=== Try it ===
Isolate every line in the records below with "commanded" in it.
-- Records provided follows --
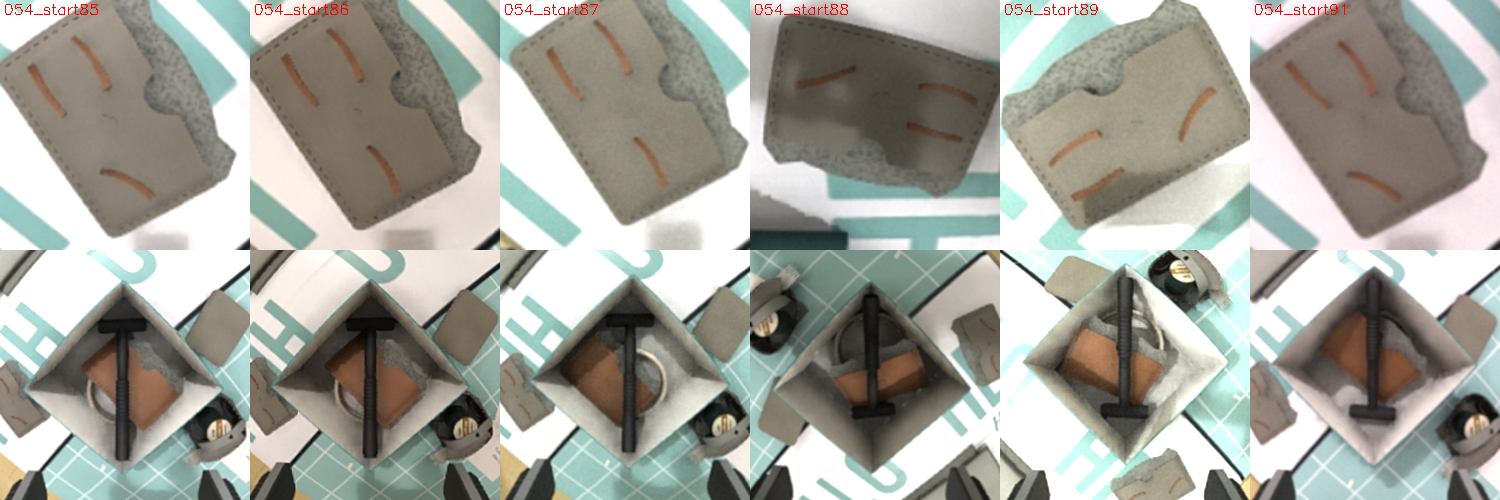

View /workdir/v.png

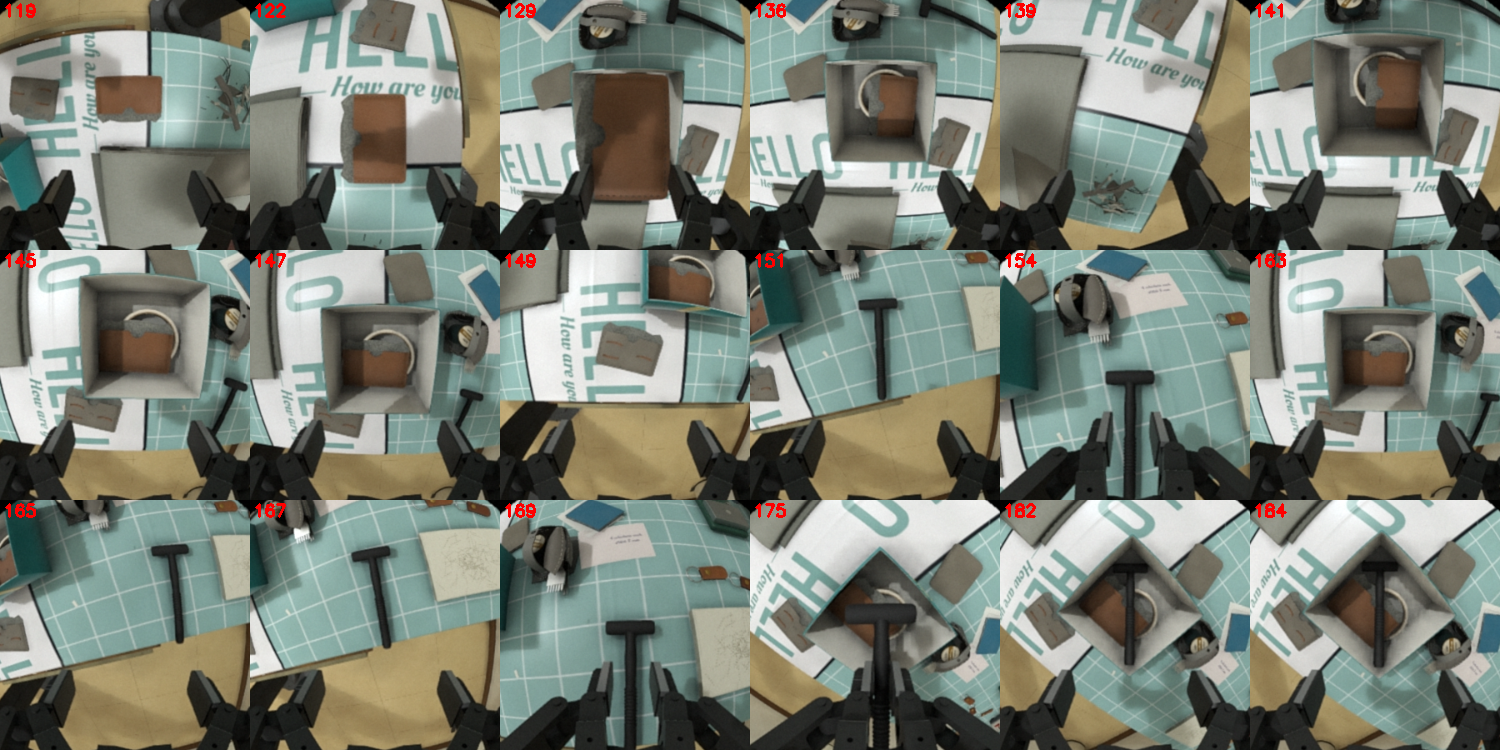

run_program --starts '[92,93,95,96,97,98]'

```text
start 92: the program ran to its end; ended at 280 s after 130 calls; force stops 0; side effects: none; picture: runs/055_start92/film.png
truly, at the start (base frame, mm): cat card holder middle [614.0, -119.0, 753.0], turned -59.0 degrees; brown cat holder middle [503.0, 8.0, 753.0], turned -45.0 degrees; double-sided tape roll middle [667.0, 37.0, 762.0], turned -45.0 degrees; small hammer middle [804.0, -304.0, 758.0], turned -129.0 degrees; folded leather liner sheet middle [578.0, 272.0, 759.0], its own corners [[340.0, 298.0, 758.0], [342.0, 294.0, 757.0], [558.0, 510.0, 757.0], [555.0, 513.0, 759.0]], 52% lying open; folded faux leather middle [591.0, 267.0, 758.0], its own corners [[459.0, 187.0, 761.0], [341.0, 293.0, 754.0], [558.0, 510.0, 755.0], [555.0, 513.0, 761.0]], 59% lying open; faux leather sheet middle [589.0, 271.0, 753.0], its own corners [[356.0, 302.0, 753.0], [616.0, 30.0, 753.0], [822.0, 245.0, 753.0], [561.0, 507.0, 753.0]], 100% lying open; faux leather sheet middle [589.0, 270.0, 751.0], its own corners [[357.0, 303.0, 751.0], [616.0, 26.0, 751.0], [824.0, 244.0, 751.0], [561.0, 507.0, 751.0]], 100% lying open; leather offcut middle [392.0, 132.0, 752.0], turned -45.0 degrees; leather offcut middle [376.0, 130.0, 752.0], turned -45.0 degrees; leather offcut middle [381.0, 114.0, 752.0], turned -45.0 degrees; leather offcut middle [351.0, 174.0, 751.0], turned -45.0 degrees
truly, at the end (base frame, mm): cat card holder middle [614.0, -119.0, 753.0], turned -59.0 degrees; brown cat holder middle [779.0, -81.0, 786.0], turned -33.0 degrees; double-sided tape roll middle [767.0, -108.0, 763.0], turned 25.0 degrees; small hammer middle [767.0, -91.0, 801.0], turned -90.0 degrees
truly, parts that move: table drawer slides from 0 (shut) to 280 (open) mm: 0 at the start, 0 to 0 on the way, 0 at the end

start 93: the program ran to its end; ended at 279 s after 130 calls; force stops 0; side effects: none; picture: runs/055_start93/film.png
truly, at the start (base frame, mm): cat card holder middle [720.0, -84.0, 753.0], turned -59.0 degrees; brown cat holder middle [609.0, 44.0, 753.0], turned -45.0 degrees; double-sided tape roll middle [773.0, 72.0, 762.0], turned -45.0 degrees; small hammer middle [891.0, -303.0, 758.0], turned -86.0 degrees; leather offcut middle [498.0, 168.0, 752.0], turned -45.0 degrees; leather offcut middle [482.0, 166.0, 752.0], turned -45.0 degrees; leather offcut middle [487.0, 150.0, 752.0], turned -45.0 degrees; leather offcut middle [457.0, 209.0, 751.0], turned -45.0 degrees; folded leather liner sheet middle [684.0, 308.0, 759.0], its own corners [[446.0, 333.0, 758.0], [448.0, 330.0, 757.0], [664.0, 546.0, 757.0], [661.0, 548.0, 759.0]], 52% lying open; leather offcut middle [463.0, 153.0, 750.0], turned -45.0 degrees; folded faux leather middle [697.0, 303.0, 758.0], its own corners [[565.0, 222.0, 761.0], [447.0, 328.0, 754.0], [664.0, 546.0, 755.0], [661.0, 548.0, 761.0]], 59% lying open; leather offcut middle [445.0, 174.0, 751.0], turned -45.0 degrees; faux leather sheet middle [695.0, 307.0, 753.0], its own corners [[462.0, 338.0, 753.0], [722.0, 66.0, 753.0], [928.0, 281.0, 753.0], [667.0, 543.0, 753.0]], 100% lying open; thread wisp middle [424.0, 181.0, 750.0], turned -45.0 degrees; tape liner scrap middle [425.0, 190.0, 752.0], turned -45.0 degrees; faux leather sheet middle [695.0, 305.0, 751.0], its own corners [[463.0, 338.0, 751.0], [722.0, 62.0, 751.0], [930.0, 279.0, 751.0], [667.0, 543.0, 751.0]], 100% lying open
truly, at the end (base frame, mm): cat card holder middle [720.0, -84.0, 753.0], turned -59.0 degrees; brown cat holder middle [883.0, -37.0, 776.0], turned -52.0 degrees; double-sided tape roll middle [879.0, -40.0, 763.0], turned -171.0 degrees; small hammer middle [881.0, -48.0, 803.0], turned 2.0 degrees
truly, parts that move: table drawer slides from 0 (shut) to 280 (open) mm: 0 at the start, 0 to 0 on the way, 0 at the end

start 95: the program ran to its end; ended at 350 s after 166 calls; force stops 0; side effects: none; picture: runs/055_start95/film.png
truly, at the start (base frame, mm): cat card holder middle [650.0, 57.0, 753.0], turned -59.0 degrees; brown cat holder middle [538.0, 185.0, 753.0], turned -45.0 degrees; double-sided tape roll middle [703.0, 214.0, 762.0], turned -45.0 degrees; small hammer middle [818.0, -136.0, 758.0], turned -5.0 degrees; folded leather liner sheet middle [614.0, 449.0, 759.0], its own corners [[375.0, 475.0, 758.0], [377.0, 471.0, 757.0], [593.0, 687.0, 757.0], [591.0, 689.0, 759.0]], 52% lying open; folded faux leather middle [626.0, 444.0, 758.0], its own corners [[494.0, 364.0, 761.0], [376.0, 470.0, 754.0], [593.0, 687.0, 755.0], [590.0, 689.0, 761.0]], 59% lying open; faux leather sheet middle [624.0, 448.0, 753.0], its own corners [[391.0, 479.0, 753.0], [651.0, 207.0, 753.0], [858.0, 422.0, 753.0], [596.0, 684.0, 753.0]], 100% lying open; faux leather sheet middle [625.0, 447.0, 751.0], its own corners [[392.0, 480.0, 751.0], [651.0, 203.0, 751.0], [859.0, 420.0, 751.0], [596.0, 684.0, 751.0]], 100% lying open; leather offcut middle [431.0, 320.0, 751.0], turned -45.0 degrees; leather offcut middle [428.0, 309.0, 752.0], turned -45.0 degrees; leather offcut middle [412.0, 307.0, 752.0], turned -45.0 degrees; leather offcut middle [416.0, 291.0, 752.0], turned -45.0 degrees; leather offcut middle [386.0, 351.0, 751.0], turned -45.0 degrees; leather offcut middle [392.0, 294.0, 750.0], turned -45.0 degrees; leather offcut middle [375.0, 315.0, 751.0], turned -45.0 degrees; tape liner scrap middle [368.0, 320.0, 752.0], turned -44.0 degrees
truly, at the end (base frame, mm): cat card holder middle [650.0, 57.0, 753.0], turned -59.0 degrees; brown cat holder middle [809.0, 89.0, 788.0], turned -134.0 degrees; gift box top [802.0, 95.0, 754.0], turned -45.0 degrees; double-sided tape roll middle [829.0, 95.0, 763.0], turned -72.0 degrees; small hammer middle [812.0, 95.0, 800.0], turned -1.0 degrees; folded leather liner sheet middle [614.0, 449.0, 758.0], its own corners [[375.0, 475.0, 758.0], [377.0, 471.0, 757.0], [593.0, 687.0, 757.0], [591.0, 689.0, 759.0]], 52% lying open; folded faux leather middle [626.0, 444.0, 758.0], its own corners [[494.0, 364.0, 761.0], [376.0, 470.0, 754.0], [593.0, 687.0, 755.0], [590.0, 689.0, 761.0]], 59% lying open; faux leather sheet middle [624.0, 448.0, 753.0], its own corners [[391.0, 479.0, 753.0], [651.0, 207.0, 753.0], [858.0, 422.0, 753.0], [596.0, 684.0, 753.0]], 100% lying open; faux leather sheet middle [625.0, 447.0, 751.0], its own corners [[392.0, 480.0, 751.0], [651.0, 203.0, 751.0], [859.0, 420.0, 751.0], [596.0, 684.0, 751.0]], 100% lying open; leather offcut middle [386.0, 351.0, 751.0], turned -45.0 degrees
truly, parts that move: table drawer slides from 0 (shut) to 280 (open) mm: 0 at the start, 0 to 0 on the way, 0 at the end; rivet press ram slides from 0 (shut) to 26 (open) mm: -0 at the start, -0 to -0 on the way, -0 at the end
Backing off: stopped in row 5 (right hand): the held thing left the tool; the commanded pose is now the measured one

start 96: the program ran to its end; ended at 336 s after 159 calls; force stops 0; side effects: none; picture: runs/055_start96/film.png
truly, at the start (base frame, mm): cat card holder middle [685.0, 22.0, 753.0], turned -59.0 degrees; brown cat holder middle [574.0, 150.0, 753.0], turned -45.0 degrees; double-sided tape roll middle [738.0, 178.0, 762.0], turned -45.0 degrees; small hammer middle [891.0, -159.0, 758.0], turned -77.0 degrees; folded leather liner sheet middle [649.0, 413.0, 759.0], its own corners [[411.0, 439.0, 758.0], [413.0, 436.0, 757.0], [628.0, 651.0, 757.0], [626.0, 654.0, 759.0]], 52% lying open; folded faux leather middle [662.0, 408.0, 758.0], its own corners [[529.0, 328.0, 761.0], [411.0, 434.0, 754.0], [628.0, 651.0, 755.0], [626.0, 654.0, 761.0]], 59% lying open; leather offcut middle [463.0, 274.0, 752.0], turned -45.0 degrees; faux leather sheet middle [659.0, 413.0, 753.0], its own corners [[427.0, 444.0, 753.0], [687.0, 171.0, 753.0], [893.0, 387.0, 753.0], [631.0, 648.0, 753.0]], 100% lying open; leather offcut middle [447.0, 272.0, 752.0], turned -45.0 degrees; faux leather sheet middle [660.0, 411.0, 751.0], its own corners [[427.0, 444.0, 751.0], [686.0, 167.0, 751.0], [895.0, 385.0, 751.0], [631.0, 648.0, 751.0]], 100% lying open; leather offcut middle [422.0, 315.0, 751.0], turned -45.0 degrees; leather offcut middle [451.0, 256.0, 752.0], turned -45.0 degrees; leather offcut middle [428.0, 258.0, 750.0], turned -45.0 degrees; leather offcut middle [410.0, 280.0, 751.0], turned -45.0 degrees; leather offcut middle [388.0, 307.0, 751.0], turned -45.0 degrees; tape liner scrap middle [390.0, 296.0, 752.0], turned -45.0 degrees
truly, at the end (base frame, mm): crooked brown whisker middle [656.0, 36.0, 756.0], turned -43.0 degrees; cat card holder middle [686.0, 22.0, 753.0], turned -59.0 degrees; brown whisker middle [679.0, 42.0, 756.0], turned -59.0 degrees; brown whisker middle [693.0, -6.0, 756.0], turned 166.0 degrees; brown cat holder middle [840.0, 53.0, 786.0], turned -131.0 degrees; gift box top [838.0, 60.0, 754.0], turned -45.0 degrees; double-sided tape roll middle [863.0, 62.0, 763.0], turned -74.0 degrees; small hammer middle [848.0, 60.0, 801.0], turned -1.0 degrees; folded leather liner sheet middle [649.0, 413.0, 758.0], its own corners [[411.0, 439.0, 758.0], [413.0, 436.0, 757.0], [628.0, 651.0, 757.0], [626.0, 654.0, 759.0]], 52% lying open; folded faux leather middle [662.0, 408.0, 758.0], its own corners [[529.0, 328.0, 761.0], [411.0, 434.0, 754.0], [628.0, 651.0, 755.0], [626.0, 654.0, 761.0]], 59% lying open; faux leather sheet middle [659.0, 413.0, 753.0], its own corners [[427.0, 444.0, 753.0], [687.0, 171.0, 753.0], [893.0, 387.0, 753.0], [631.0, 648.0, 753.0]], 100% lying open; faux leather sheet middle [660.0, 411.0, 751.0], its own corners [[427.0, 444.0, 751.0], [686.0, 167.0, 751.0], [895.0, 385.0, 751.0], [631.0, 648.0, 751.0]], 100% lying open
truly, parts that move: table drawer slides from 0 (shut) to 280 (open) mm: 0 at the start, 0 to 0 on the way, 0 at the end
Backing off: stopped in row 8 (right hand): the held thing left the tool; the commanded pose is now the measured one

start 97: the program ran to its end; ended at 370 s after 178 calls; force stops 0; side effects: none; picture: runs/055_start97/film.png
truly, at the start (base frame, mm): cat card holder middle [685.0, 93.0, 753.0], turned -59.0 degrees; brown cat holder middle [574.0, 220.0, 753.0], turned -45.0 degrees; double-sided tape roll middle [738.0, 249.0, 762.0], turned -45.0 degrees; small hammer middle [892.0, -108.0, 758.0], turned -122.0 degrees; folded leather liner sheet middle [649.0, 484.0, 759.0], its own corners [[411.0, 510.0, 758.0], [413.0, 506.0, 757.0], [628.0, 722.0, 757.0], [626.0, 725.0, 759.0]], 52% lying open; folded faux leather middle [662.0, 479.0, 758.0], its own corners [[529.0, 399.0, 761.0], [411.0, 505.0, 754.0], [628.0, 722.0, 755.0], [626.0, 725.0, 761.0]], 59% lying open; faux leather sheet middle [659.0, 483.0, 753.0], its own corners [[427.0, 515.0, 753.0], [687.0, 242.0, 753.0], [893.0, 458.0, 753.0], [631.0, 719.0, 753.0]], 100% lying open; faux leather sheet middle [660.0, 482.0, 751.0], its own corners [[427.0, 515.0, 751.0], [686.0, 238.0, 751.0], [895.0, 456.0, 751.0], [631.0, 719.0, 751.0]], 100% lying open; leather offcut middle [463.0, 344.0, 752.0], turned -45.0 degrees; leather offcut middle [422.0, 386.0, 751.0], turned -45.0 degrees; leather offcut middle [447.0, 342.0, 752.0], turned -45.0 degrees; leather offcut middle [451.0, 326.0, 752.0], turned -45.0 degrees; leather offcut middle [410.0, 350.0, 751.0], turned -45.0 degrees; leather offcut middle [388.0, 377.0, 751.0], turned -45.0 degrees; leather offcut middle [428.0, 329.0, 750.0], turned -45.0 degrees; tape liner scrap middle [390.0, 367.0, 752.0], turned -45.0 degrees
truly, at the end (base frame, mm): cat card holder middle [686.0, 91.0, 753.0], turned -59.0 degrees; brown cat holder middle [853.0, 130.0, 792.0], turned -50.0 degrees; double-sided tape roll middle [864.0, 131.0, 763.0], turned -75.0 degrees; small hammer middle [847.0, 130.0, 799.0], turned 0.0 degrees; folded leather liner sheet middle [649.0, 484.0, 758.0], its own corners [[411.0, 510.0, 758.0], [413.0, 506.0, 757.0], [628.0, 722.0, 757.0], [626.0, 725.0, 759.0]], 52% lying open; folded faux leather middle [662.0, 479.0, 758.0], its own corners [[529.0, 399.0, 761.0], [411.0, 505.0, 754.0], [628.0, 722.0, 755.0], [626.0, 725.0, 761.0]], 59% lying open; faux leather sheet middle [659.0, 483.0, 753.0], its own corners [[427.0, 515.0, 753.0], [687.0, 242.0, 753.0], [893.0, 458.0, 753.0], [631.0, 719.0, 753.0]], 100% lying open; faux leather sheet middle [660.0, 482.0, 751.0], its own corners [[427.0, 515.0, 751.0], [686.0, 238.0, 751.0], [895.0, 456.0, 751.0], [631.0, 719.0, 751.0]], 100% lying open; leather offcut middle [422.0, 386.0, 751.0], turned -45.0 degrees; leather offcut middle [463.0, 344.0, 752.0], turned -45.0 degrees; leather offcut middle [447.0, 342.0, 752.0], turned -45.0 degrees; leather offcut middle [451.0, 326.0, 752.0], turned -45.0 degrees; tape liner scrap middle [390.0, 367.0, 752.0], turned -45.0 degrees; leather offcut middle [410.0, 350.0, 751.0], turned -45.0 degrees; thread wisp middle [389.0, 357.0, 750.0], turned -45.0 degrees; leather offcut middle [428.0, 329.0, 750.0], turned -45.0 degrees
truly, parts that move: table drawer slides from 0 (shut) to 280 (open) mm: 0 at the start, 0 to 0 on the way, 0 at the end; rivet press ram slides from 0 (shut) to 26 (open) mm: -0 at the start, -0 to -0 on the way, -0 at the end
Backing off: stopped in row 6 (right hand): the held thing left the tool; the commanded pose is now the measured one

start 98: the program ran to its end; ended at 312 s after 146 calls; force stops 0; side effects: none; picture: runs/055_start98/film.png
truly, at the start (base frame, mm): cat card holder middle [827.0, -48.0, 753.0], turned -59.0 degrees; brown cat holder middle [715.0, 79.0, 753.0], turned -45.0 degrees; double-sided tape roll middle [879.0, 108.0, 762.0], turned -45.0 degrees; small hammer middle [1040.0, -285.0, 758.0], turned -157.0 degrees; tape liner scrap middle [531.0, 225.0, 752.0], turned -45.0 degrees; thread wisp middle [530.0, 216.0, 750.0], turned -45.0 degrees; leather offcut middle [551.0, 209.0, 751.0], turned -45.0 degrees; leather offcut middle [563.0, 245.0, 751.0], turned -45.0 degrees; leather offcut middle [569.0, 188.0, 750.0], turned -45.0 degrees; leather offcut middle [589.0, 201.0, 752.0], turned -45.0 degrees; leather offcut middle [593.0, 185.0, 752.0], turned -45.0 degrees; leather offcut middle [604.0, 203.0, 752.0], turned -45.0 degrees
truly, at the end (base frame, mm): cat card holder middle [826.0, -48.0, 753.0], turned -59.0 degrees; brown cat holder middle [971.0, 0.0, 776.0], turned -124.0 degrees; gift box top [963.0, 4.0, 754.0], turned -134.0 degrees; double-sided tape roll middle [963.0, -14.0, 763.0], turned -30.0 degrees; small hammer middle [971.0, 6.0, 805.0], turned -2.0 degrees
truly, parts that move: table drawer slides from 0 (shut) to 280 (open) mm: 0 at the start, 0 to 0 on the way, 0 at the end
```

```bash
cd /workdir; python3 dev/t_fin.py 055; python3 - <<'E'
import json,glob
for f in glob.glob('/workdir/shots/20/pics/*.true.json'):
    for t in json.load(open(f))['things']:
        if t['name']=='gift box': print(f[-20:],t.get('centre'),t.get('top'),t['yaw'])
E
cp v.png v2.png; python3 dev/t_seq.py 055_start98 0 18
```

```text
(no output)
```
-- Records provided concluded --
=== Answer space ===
Backing off: stopped in row 5 (right hand): the held thing left the tool; the commanded pose is now the measured one
Backing off: stopped in row 8 (right hand): the held thing left the tool; the commanded pose is now the measured one
Backing off: stopped in row 6 (right hand): the held thing left the tool; the commanded pose is now the measured one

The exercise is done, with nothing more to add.